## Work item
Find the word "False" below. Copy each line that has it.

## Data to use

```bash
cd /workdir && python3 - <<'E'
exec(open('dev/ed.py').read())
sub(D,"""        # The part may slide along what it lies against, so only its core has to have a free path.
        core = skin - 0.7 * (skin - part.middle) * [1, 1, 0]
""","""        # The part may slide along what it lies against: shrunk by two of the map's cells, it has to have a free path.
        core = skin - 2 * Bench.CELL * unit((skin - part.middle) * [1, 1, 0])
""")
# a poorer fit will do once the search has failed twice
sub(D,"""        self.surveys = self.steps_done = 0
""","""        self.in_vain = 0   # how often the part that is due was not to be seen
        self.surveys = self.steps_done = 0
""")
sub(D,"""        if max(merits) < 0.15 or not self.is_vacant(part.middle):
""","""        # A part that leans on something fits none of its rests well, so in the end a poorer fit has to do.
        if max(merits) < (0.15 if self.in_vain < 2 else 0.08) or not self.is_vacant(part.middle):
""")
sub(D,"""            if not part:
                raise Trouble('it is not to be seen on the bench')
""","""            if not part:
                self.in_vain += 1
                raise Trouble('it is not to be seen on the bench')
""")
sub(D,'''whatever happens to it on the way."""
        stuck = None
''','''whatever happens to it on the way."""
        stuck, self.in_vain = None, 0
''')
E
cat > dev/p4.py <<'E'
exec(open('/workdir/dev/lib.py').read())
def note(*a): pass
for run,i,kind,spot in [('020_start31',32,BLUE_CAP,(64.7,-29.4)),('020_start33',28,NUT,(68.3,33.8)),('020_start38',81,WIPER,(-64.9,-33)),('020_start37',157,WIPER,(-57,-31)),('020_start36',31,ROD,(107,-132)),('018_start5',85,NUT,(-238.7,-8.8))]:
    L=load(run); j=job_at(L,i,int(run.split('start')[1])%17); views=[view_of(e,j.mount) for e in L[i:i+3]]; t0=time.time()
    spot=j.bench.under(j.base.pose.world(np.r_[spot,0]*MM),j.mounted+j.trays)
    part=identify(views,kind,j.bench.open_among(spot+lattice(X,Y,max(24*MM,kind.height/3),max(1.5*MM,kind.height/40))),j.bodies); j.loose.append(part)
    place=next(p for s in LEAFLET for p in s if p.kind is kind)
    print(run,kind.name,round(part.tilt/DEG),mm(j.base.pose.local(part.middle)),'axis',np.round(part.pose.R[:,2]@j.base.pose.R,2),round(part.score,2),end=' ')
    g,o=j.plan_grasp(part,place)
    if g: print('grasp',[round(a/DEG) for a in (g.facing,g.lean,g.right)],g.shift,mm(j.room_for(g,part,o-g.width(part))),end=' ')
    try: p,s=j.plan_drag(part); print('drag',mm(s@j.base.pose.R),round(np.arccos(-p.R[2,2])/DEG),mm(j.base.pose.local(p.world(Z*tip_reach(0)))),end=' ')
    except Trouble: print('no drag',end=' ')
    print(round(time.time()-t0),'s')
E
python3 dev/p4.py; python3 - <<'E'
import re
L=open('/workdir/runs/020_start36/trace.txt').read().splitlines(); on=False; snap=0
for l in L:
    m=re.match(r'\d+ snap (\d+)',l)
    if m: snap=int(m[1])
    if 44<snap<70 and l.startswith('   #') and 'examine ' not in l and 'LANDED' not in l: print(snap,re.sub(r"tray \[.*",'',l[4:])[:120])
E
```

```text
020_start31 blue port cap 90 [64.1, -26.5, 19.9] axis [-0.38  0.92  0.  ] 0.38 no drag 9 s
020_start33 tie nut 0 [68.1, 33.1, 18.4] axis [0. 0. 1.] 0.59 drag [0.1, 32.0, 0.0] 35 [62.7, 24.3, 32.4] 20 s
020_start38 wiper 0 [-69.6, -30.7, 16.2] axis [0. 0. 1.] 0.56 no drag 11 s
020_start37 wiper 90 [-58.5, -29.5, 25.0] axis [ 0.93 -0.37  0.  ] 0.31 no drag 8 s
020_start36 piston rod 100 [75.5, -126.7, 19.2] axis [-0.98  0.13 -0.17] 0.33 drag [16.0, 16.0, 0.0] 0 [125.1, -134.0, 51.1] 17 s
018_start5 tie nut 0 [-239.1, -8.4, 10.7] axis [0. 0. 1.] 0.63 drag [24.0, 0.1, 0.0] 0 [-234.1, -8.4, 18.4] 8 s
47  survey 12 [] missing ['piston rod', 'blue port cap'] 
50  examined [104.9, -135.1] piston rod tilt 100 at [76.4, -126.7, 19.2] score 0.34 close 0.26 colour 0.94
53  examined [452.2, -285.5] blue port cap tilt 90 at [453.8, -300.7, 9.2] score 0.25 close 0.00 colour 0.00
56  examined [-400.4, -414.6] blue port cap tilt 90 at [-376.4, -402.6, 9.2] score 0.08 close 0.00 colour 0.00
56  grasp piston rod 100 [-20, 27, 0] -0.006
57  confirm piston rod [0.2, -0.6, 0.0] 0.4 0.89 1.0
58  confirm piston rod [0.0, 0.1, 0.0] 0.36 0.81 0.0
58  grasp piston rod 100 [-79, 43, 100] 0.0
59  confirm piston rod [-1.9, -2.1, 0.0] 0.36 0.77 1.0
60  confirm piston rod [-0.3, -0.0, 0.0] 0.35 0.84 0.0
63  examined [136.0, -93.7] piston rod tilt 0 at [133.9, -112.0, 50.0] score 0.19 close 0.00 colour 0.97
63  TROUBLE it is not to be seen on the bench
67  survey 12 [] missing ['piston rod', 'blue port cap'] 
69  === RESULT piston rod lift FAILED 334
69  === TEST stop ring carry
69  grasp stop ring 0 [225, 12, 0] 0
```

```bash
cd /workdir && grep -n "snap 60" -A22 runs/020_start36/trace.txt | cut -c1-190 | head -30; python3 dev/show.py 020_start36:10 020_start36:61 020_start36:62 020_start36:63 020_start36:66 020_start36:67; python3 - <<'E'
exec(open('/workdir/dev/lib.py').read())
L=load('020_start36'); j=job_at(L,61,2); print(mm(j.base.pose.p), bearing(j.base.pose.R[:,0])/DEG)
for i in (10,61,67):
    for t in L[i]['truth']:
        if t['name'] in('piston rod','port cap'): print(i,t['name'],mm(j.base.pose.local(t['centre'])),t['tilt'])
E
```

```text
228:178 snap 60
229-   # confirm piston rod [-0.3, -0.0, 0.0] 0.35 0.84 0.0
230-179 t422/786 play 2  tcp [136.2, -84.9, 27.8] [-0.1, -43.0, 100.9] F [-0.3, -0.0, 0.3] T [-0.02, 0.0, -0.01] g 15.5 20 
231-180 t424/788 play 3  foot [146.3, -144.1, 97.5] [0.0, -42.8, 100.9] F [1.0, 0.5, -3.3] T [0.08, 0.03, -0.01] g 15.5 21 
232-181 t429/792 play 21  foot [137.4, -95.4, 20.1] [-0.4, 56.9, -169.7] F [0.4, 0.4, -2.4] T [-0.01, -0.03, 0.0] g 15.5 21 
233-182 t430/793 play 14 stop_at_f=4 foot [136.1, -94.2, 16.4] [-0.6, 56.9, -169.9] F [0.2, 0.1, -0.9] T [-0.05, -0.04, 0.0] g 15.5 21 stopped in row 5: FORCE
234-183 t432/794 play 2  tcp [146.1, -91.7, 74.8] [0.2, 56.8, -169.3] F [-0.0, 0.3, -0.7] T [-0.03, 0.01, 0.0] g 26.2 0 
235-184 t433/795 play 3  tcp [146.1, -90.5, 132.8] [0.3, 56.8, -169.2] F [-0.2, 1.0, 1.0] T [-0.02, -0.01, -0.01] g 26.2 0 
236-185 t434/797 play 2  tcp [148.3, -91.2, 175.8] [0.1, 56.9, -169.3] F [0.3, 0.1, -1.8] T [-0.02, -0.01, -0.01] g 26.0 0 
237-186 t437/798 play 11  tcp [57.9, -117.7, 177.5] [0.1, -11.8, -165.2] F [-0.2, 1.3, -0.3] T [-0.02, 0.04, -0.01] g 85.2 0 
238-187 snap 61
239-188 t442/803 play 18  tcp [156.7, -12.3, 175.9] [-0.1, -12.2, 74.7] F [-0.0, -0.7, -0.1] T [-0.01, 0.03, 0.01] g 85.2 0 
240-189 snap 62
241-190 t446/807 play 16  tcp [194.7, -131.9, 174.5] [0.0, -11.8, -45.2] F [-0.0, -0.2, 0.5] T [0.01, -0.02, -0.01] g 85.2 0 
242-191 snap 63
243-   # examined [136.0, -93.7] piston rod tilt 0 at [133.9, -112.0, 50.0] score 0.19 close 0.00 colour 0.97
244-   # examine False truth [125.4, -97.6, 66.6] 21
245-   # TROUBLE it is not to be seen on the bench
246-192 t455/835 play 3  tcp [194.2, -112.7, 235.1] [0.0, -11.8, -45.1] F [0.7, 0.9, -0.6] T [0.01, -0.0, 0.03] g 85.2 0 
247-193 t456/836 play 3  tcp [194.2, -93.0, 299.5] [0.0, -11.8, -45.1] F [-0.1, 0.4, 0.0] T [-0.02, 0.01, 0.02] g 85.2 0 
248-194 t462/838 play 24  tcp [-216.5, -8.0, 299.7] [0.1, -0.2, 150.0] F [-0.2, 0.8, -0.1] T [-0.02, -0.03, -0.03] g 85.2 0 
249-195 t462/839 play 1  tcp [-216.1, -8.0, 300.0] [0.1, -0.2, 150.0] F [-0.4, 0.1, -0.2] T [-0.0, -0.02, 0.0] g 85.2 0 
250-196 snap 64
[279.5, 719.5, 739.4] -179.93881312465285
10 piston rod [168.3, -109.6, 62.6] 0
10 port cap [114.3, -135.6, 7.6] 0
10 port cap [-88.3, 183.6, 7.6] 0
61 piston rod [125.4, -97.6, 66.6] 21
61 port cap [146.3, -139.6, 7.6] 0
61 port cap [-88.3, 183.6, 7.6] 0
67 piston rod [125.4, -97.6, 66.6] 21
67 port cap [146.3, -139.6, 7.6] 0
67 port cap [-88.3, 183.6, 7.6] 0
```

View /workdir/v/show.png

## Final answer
L=open('/workdir/runs/020_start36/trace.txt').read().splitlines(); on=False; snap=0
244-   # examine False truth [125.4, -97.6, 66.6] 21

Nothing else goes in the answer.